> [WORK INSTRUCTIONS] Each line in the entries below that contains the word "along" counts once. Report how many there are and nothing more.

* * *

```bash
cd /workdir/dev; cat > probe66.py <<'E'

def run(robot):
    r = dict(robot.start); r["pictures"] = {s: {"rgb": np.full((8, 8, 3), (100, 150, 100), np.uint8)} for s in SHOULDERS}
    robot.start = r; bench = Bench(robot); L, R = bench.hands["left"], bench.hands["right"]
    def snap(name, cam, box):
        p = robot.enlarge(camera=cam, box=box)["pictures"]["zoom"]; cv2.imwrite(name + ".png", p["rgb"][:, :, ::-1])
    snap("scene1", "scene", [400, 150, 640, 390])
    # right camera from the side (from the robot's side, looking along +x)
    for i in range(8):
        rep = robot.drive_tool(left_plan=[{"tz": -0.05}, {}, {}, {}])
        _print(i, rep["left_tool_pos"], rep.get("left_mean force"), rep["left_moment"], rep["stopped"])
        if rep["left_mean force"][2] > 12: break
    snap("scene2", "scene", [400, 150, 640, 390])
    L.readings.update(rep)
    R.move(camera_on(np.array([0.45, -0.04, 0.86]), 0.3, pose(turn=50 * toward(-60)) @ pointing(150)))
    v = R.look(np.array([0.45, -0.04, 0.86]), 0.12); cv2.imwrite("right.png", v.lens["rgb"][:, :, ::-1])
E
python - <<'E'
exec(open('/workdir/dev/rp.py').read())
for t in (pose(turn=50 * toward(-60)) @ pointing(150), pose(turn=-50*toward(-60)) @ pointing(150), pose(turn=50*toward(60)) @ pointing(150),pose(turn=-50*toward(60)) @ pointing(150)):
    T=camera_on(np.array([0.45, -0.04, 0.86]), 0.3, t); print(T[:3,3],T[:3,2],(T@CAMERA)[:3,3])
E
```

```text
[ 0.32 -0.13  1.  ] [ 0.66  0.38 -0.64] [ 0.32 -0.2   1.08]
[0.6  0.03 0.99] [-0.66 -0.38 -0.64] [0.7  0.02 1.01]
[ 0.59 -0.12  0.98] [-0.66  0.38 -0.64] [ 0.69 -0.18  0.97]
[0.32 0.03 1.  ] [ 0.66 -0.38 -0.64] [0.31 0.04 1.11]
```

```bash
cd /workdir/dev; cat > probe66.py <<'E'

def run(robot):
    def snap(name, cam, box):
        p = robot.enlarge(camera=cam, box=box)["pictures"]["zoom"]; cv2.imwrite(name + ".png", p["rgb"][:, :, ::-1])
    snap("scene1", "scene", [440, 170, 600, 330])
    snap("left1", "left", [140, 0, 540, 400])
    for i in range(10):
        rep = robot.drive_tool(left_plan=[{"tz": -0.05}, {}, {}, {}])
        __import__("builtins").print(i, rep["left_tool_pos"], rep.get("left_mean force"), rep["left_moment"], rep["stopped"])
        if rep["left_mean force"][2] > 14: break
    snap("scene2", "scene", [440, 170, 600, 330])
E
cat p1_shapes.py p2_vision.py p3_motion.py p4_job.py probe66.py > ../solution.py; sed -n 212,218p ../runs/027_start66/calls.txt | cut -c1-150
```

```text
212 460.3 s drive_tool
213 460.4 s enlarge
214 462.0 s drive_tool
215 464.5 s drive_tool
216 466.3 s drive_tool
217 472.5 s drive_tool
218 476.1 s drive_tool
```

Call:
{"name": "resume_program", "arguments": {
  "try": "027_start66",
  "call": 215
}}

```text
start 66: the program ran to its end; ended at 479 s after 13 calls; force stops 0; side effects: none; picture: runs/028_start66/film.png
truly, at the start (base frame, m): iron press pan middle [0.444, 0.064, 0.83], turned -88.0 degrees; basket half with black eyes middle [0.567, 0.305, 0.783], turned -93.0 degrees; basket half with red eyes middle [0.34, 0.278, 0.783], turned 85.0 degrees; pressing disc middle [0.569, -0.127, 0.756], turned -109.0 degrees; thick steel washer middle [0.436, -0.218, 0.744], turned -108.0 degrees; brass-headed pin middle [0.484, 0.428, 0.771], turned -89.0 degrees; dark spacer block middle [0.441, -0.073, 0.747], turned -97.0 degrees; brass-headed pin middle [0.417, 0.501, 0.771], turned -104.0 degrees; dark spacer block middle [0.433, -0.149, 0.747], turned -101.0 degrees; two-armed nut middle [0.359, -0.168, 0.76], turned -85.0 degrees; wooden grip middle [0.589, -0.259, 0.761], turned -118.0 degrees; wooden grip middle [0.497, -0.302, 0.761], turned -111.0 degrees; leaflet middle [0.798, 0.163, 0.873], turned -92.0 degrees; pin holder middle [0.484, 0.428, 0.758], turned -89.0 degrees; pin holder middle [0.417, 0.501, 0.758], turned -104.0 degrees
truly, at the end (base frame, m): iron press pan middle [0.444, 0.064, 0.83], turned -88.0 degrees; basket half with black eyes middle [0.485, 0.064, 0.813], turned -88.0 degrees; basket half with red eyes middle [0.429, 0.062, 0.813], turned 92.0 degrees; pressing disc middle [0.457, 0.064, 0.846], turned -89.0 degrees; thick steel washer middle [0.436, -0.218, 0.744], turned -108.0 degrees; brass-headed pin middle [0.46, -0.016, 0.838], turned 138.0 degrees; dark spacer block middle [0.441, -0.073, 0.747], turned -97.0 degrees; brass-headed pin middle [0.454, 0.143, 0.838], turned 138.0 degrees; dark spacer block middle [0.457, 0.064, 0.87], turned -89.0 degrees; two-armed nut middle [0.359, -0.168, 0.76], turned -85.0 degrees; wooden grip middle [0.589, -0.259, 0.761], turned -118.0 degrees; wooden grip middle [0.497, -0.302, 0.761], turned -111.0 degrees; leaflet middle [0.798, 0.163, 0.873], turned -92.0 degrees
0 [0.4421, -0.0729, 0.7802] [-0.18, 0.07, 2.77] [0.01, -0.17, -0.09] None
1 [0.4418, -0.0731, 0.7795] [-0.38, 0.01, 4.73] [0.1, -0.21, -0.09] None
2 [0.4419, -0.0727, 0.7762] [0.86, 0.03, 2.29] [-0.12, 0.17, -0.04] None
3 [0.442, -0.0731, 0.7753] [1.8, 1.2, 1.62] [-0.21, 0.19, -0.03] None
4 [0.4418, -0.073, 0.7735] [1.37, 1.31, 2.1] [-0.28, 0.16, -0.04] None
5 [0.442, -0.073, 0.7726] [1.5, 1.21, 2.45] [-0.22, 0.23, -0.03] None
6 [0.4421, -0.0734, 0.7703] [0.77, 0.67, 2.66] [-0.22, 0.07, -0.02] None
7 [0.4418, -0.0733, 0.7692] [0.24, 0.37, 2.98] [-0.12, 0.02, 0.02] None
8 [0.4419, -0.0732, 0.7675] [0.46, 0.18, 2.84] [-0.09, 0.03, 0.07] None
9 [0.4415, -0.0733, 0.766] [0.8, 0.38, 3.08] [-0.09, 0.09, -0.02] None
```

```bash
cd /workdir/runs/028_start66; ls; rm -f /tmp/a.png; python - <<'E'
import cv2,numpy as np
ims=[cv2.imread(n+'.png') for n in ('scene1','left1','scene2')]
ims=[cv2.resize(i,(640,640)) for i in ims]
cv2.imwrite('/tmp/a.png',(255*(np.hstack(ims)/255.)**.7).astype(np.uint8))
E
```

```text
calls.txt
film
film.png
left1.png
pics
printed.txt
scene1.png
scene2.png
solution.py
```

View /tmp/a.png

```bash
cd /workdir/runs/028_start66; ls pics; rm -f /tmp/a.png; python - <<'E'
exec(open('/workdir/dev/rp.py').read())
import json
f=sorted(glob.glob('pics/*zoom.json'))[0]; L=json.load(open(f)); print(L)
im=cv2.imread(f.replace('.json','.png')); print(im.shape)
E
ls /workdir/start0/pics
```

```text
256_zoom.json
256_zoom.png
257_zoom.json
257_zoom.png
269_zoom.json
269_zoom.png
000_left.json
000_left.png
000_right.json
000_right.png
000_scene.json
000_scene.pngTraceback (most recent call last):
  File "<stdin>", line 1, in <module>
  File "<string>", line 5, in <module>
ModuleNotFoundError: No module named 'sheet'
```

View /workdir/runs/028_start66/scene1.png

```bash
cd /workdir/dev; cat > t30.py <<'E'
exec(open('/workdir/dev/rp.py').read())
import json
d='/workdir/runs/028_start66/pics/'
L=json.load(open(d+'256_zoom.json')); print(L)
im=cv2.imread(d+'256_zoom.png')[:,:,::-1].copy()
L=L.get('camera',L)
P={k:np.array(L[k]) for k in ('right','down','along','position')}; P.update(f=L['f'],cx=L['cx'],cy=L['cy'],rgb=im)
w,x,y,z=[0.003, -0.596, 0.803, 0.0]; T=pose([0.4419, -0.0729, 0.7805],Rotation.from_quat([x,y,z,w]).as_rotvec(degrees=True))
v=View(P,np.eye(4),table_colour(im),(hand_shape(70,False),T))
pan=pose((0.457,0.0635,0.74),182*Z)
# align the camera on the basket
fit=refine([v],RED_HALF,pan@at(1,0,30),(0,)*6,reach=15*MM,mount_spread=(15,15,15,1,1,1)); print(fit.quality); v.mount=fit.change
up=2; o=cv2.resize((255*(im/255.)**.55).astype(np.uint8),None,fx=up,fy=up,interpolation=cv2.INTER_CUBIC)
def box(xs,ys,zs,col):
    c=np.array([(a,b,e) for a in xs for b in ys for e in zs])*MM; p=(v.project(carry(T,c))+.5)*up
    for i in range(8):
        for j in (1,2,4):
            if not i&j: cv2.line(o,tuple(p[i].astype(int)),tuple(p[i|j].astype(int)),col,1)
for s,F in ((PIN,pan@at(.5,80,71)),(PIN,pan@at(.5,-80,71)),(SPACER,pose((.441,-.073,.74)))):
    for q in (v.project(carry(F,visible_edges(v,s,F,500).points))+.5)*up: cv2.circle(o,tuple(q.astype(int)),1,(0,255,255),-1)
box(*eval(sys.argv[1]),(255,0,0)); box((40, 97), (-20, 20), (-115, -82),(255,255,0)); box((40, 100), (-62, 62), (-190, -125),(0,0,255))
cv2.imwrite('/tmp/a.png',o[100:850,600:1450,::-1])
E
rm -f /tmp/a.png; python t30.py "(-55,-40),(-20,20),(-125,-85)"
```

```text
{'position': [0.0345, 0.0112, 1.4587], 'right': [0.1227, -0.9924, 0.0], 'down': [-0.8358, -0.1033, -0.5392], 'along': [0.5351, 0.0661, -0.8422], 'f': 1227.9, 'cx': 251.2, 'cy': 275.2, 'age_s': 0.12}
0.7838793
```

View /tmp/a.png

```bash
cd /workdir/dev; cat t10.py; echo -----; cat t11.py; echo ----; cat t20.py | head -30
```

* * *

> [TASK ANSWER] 3